Dolayısıyla, İran belki Türkiye'nin Kürt meselesini çözmesinden rahatsız olmayacaktır ama Türkiye'nin bu meseleyi çözme yöntemi İran makamlarında muhakkak rahatsızlık uyandırmaktadır. Zira "çözüm süreci" adeta sayıları 4000'i bulduğu ifade edilen PKK militanlarının sınırdışına çekilmesine endekslenmiş vaziyettedir. Sınırdışına çekilen bu militanlar silahlarıyla birlikte acaba nereye gidecektir? Kuzey Irak, İran, Suriye gidebilecekleri yerler arasında sayılmaktadır. Ne tuhaftır ki yıllardır komşularını PKK teröristlerini barındırmakla itham eden Türkiye, şimdi komşularıyla işbirliği yapmadan, danışmadan PKK'ya nereye isterse gidebileceğini söylemektedir. Bu hususta işaret edilmesi gereken ikinci husus, Türkiye sınırlarının dışına çıkan silahlı PKK militanlarının ne yapacağı ile ilgilidir. Acaba bu militanlar dağbaşında oturup sürecin tamamlanmasını mı bekleyecektir? Hayır. Türkiye'deki faaliyetlerini askıya alan PKK, büyük bir ihtimalle ya İranlı Kürtlerin silahlı mücadelesine destek verecek ve İran'a karşı savaşacaktır ya da Suriye'ye giderek oradaki Kürt halkının "kazanımlarını" artırmaya ve korumaya çalışacaktır.
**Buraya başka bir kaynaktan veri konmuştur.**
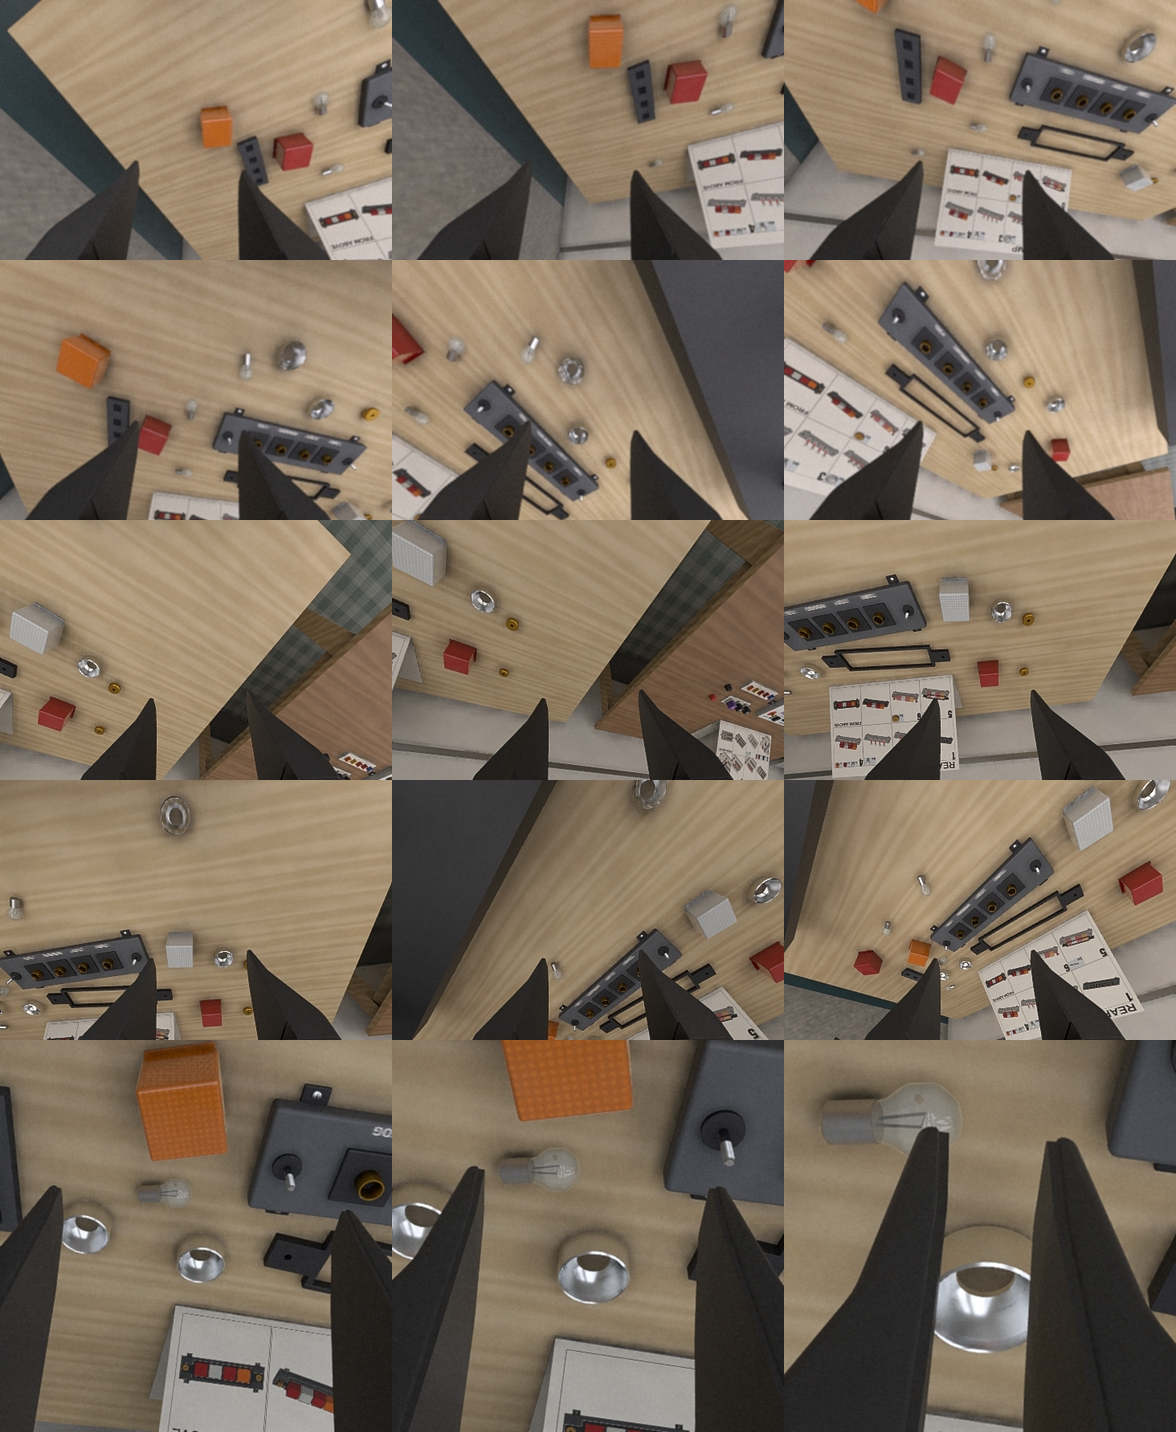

PKK'lıların silahlarıyla birlikte Türkiye sınırlarının dışına çekilmesi, çözüm sürecinde Türkiye'ye zaman kazandıracaktır. Fakat sınır dışına çekilen PKK'lıların PJAK ile birleşerek İran'a karşı mücadeleye yoğunlaşması İran makamlarını kaygılandırmaktadır. Nitekim geçen hafta içerisinde İranlı Kürt siyasilere karşı bir tutuklama dalgası başlamıştır. Bu dalganın Kürtlere karşı 2008 yılından beri yapılan en kapsamlı operasyon olduğu söylenmektedir. Bu operasyonun Türkiye'deki çözüm sürecine denk gelmesi bir tesadüf değildir. Evet, bu şartlar altında ve PKK'nın sınır dışına çekilmesine endekslenen çözüm süreci İran'ı rahatsız etmektedir. Bunun nedeni İran'ın Türkiye'nin demokratikleşmesinden ve güçlenmesinden endişe duyması değil, PKK "ateşinin" kendi ülkesi sınırlarına girmesinden korkmasıdır.(Yrd. Doç. Dr. Bayram Sinkaya ORSAM Danışmanı Yıldırım Beyazıt Üni. Uluslararası İliş. Bl.)